Un bail rural est un contrat par lequel un propriétaire met à disposition d’un exploitant agricole des terres ou des bâtiments à usage agricole, en contrepartie d’un loyer ou d’un partage des récoltes. Lorsqu’un bien agricole est grevé d’un usufruit, l’usufruitier ne peut consentir seul un bail rural, le concours du nu-propriétaire étant nécessaire. A défaut, le bail encourt la nullité. Aux termes d’un arrêt en date du 11 juillet 2024, la Cour de cassation (Civ 3ème, n° 23-11.688) précise les conséquences de l’annulation d’un tel bail, notamment sur le droit du preneur à une indemnité au titre des améliorations apportées au fonds loué.
En l’espèce, un usufruitier avait consenti seul, sans le concours des nus-propriétaires, plusieurs baux ruraux à un exploitant agricole en 2009 et 2011. Après le décès de l’usufruitier en 2011, les nus-propriétaires ont saisi le tribunal paritaire des baux ruraux pour faire annuler ces baux.
Dans un premier temps, les juges du fond avaient considéré que l’usufruitier s’était comporté comme le propriétaire apparent des biens et que le preneur avait pu, de bonne foi, penser contracter avec le véritable propriétaire. Cependant, la Cour de cassation a cassé cette décision en 2020 (Civ. 3ème, 6 février 2020, n° 18-23.457), rappelant qu’en application des articles 544 et 595 du code civil, l’usufruitier ne peut conclure seul un bail rural.
La Cour d’appel de renvoi a ensuite confirmé la nullité des baux litigieux et fixé l’indemnité d’occupation due par le preneur depuis le décès de l’usufruitier en 2011 jusqu’à son départ. Avant dire droit sur l’indemnité potentiellement due au preneur sortant au titre des améliorations apportées au fonds (art. L.411-69 du code rural et de la pêche maritime), la Cour d’appel a ordonné une expertise judiciaire.
C’est ce dernier point que la Cour de cassation censure. Se fondant sur l’article 1304 du code civil (dans sa version antérieure à la réforme du droit des contrats de 2016), la Haute juridiction rappelle que la nullité d’un contrat emporte son effacement rétroactif et remet les parties dans leur situation initiale, comme si le contrat n’avait jamais existé. Or, le droit du preneur à une indemnité pour les améliorations apportées au fonds prévue par l’article L.411-69 du code rural suppose l’existence d’un bail rural valide prenant fin. Par conséquent, lorsque le bail est annulé et réputé n’avoir jamais existé, le preneur ne peut prétendre à cette indemnité. Il ne peut réclamer qu’une indemnité pour la remise en état.
Que faut-il retenir ?
Quelles sont les conséquences de l’annulation d’un bail rural conclu par un usufruitier sans le concours du nu-propriétaire ?

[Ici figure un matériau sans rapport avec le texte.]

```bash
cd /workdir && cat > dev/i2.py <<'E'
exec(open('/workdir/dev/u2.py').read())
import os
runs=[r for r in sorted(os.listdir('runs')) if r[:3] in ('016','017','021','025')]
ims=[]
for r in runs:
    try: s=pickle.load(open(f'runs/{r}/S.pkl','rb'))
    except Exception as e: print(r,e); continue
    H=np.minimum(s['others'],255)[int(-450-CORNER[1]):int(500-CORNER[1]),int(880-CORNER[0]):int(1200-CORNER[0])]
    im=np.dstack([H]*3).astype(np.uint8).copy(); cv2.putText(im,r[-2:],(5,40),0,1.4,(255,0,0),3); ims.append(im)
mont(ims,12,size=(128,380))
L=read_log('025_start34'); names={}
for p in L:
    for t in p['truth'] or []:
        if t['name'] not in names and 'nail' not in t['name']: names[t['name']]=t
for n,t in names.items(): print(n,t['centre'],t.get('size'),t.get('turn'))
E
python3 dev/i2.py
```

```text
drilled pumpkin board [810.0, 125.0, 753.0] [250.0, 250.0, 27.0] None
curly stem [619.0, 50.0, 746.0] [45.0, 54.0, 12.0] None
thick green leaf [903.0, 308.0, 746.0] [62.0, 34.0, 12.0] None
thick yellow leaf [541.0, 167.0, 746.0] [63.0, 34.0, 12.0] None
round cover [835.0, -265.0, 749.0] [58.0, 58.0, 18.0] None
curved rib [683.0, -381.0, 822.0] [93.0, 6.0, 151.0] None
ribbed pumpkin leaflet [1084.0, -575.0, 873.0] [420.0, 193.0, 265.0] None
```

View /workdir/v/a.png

L’annulation du bail le fait disparaître rétroactivement. Le preneur ne peut donc pas prétendre à l’indemnité prévue à l’article L.411-69 du code rural pour les améliorations apportées au fonds loué. Il ne peut demander qu’une remise des lieux en l’état.
Que se passe-t-il pour la période précédant l’annulation du bail ?
Le preneur sera redevable d’une indemnité d’occupation depuis la fin du bail jusqu’à son départ effectif des lieux.